Cybertrust annonce les résultats de sa dernière étude menée auprès de 700 entreprises, étude visant à mesurer l´impact du ver Zotob sur les organisations à travers le monde. A la mi-Août 2005, Zotob a pris à contre-pied les systèmes fonctionnant sous Windows 2000, créant une interruption d´activité pour de nombreuses grandes entreprises du fait, soit de l´engorgement de leurs réseaux par le trafic généré par le ver, ou dans l´obligation de déployer des patchs en urgence.

« L´étude de Cybertrust sur le ver Zotob a permis de démontrer, qu´il a atteint un nombre plus restreint d´entreprises, en comparaison des précédentes attaques virales telles que SQL Slammer ou Sasser », explique Russ Cooper, Analyste Senior Sécurité chez Cybertrust. « La nature de ce ver et ses conséquences sur l´activité des entreprises viennent compléter les informations de Cybertrust qui montrent qu´aujourd´hui l´objectifs des hackers n´est plus l´arrêt massif de systèmes, mais plutôt des attaques plus fréquentes et plus ciblées, motivées par l´appât du gain financier ou le piratage d´informations. »
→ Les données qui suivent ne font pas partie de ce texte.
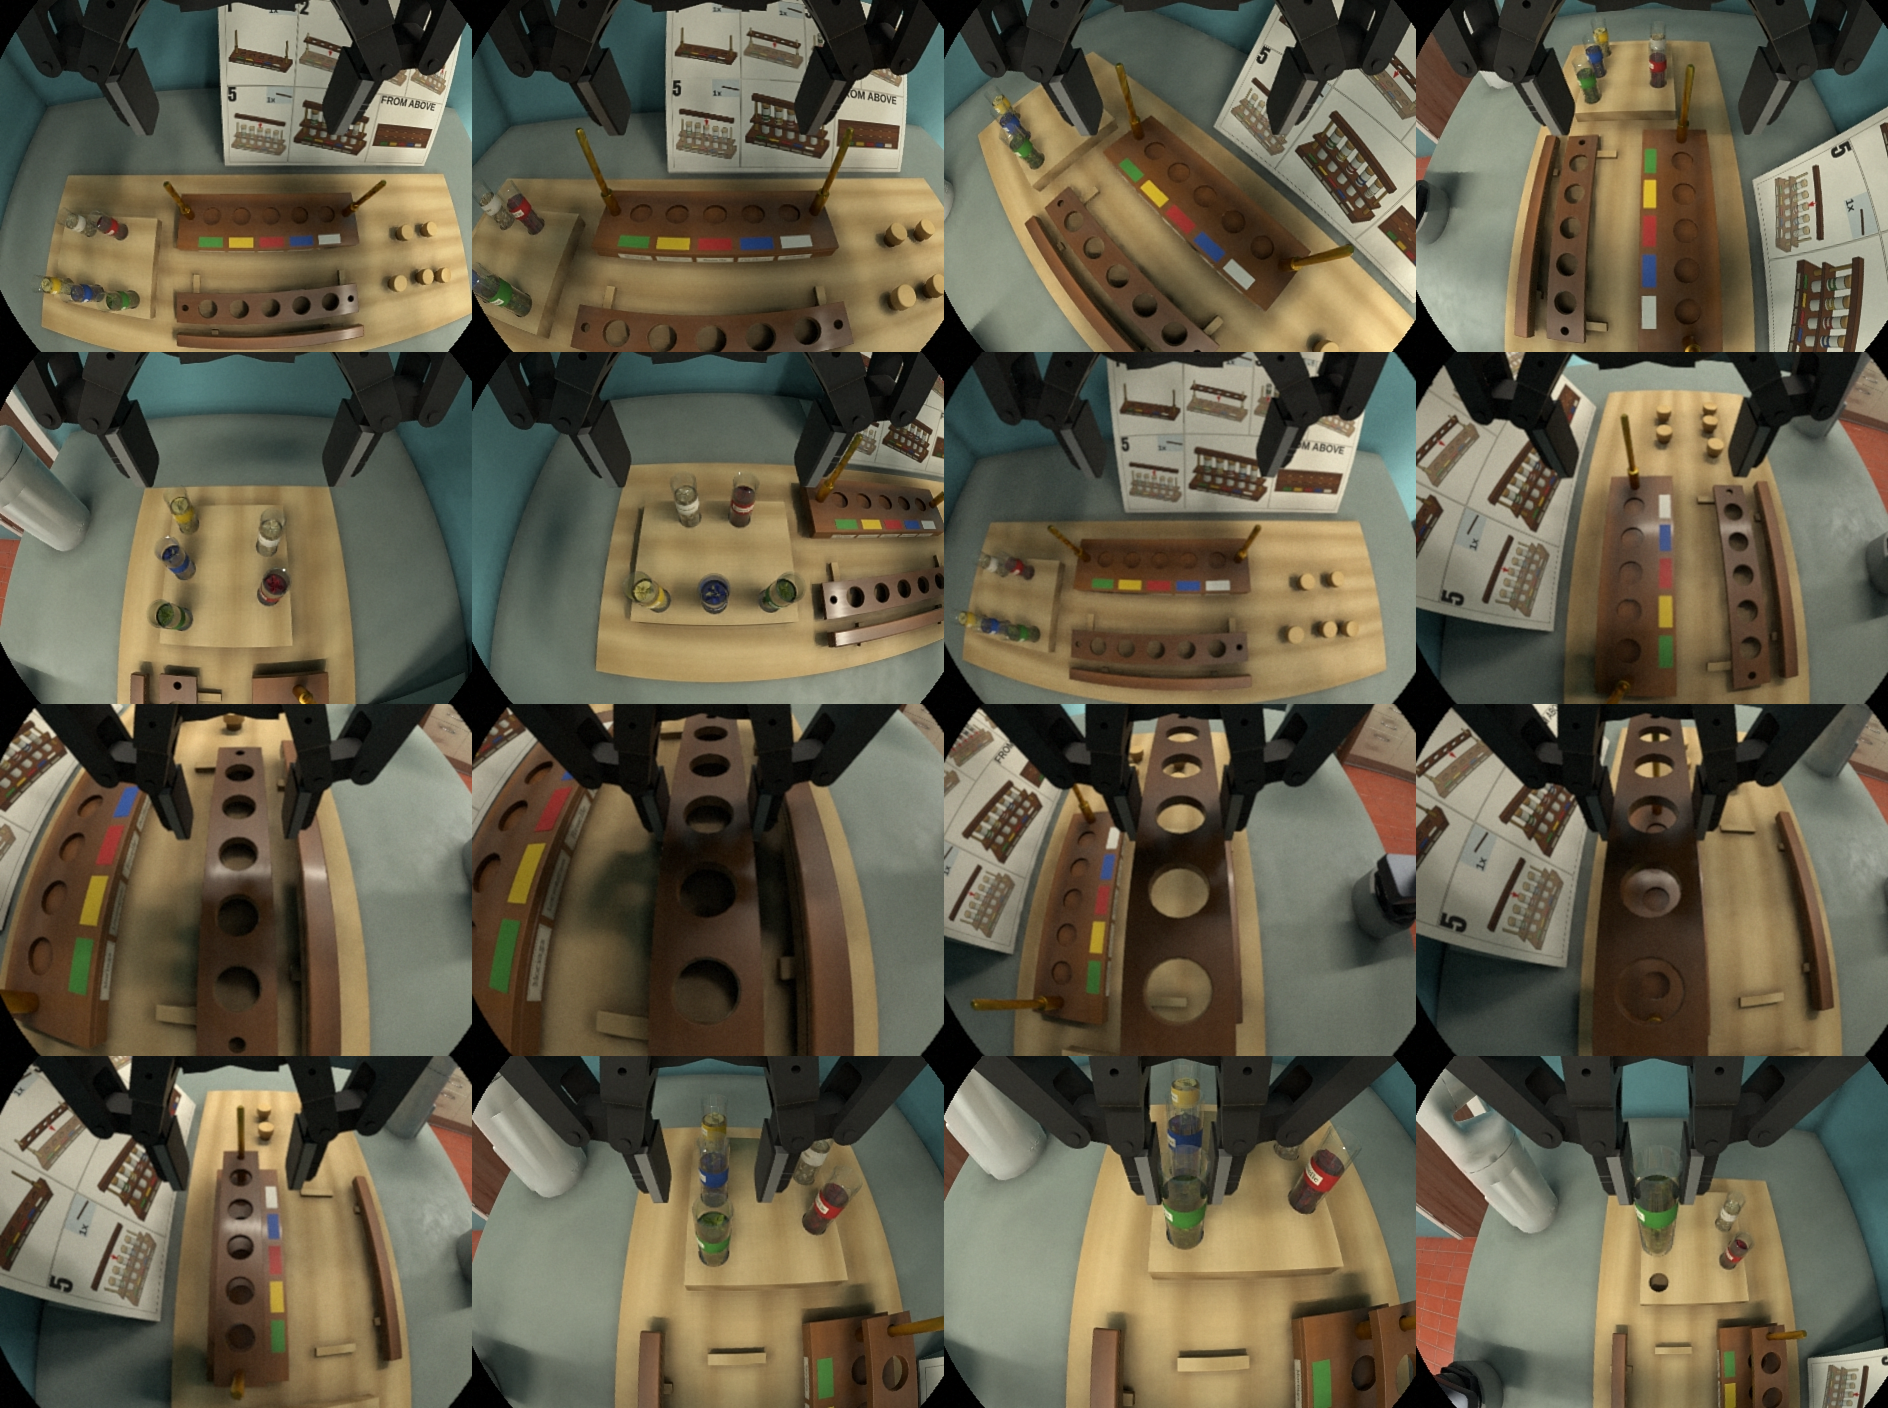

Environ 13% des entreprises qui ont répondu à l´étude, ont rapporté avoir subi des dommages légers inhérents à l´attaque de Zotob, comme une perte de temps, de ressources ou d´argent pour combattre ou se remettre de l´attaque. Près de 6% ont subi un impact moyen ou majeur impliquant des pertes d´au moins 10.000 dollars et touchant un point critique du système d´information (email, commerce, connection à Internet). En comparaison, l´impact moyen ou majeur de Nimda a été de 60% et celui de Blaster de 30%. Aucun client de Cybertrust n´a fait état d´un impact moyen ou majeur sur son entreprise lors de l´attaque de Zotob.

Les entreprises infectées ont indiqué avoir dépensé, en moyenne, 97.000 dollars lors de l´attaque de Zotob et le nettoyage des systèmes infectés a requis plus de 80 heures de travail pour 60% des entreprises concernées. Le secteur industriel de la santé a été le plus touché par Zotob, avec 26% des entreprises ayant subi un impact contre 7% dans le secteur des institutions financières.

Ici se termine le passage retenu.